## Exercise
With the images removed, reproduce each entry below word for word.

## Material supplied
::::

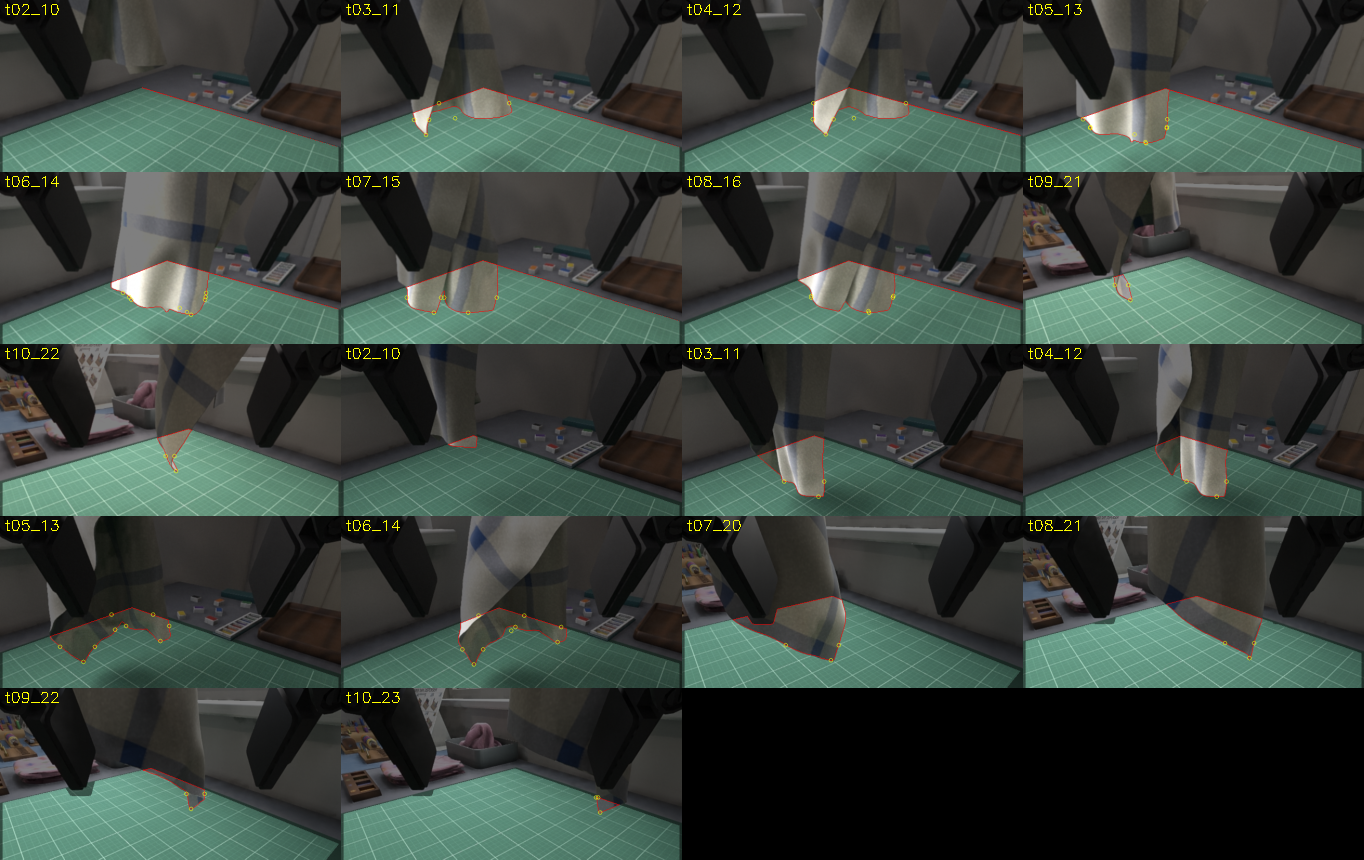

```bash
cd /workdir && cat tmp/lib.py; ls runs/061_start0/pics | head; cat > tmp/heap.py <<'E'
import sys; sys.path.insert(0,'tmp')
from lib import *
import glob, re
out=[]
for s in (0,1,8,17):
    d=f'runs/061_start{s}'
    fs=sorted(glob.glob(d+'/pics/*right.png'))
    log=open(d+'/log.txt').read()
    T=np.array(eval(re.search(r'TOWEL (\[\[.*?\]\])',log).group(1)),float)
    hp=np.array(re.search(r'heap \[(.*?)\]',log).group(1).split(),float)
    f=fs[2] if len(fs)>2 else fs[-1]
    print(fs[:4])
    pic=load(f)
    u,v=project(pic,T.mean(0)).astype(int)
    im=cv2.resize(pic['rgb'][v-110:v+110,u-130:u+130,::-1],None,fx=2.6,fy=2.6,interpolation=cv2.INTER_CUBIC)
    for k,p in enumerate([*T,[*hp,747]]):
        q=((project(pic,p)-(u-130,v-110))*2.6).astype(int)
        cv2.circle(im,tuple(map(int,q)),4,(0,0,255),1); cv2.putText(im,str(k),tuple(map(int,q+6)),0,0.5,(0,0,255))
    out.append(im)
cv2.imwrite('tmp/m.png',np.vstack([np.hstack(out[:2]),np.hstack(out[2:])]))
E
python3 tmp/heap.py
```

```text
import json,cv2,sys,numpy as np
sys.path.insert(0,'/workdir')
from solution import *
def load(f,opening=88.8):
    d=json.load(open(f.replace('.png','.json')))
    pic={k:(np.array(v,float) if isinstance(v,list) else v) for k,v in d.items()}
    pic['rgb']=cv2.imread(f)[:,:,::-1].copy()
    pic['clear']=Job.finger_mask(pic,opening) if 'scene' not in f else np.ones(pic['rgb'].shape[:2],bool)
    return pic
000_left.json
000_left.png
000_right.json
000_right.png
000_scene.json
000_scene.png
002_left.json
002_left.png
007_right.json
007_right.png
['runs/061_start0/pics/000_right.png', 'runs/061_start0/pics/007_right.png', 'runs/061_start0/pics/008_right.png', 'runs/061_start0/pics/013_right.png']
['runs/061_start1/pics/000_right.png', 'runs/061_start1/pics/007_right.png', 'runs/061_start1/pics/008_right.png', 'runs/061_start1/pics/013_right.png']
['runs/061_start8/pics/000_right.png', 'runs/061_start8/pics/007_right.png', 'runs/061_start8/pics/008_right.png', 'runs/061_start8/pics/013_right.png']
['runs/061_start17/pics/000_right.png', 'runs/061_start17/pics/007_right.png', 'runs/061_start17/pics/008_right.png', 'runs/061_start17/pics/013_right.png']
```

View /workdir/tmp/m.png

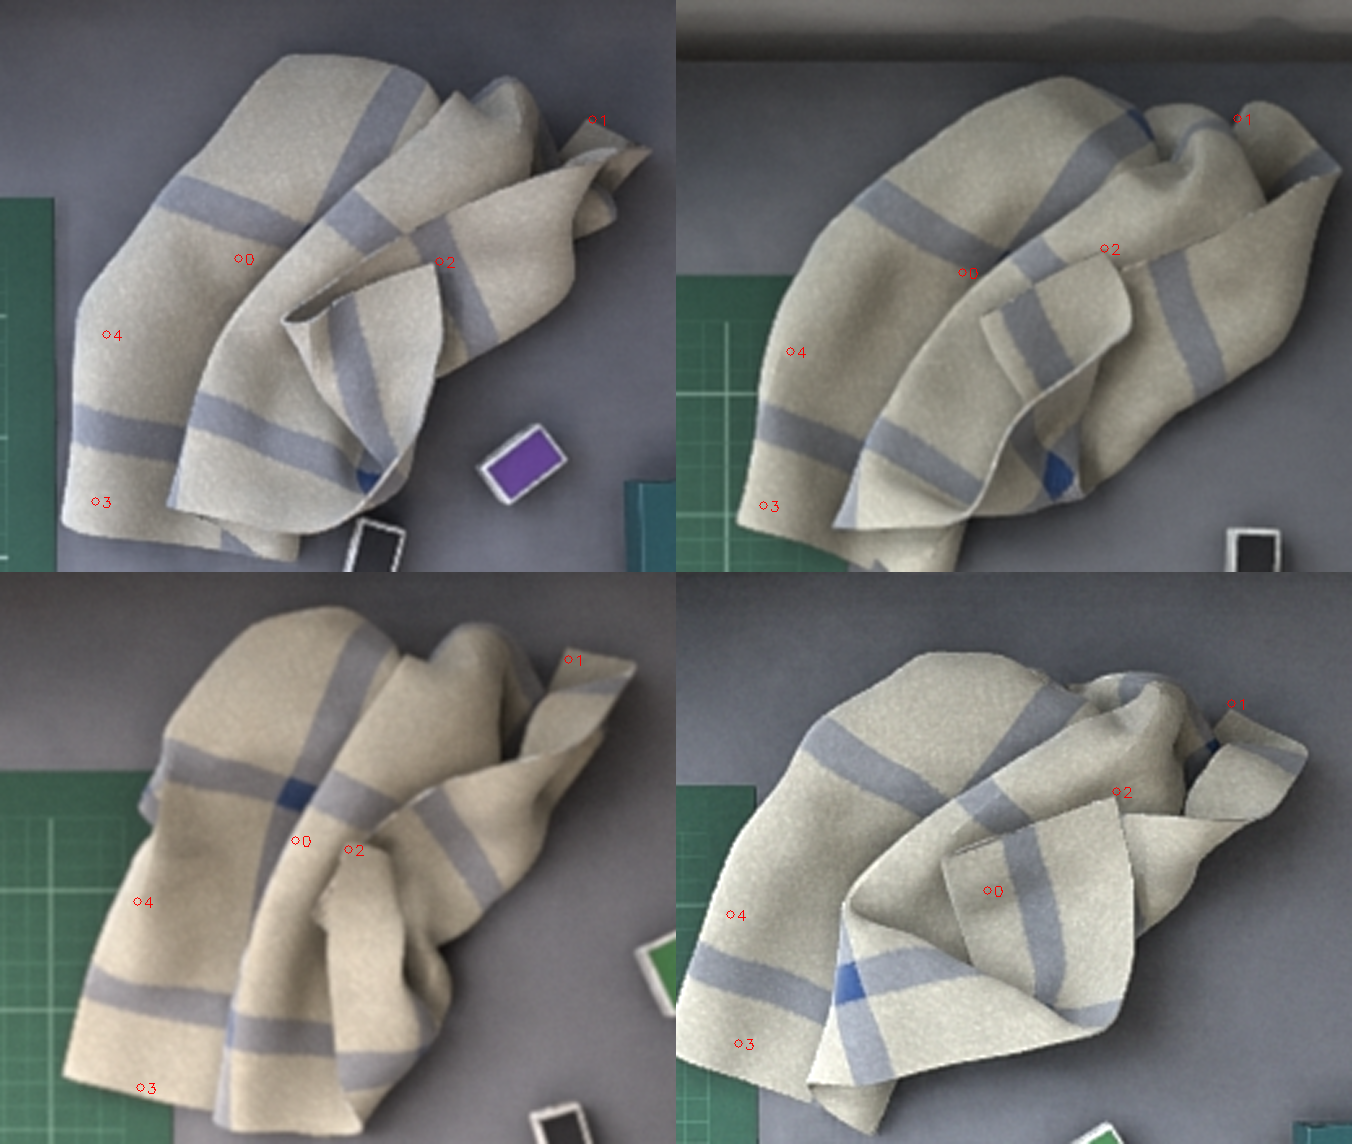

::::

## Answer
```bash
cd /workdir && cat tmp/lib.py; ls runs/061_start0/pics | head; cat > tmp/heap.py <<'E'
import sys; sys.path.insert(0,'tmp')
from lib import *
import glob, re
out=[]
for s in (0,1,8,17):
    d=f'runs/061_start{s}'
    fs=sorted(glob.glob(d+'/pics/*right.png'))
    log=open(d+'/log.txt').read()
    T=np.array(eval(re.search(r'TOWEL (\[\[.*?\]\])',log).group(1)),float)
    hp=np.array(re.search(r'heap \[(.*?)\]',log).group(1).split(),float)
    f=fs[2] if len(fs)>2 else fs[-1]
    print(fs[:4])
    pic=load(f)
    u,v=project(pic,T.mean(0)).astype(int)
    im=cv2.resize(pic['rgb'][v-110:v+110,u-130:u+130,::-1],None,fx=2.6,fy=2.6,interpolation=cv2.INTER_CUBIC)
    for k,p in enumerate([*T,[*hp,747]]):
        q=((project(pic,p)-(u-130,v-110))*2.6).astype(int)
        cv2.circle(im,tuple(map(int,q)),4,(0,0,255),1); cv2.putText(im,str(k),tuple(map(int,q+6)),0,0.5,(0,0,255))
    out.append(im)
cv2.imwrite('tmp/m.png',np.vstack([np.hstack(out[:2]),np.hstack(out[2:])]))
E
python3 tmp/heap.py
```

```text
import json,cv2,sys,numpy as np
sys.path.insert(0,'/workdir')
from solution import *
def load(f,opening=88.8):
    d=json.load(open(f.replace('.png','.json')))
    pic={k:(np.array(v,float) if isinstance(v,list) else v) for k,v in d.items()}
    pic['rgb']=cv2.imread(f)[:,:,::-1].copy()
    pic['clear']=Job.finger_mask(pic,opening) if 'scene' not in f else np.ones(pic['rgb'].shape[:2],bool)
    return pic
000_left.json
000_left.png
000_right.json
000_right.png
000_scene.json
000_scene.png
002_left.json
002_left.png
007_right.json
007_right.png
['runs/061_start0/pics/000_right.png', 'runs/061_start0/pics/007_right.png', 'runs/061_start0/pics/008_right.png', 'runs/061_start0/pics/013_right.png']
['runs/061_start1/pics/000_right.png', 'runs/061_start1/pics/007_right.png', 'runs/061_start1/pics/008_right.png', 'runs/061_start1/pics/013_right.png']
['runs/061_start8/pics/000_right.png', 'runs/061_start8/pics/007_right.png', 'runs/061_start8/pics/008_right.png', 'runs/061_start8/pics/013_right.png']
['runs/061_start17/pics/000_right.png', 'runs/061_start17/pics/007_right.png', 'runs/061_start17/pics/008_right.png', 'runs/061_start17/pics/013_right.png']
```

View /workdir/tmp/m.png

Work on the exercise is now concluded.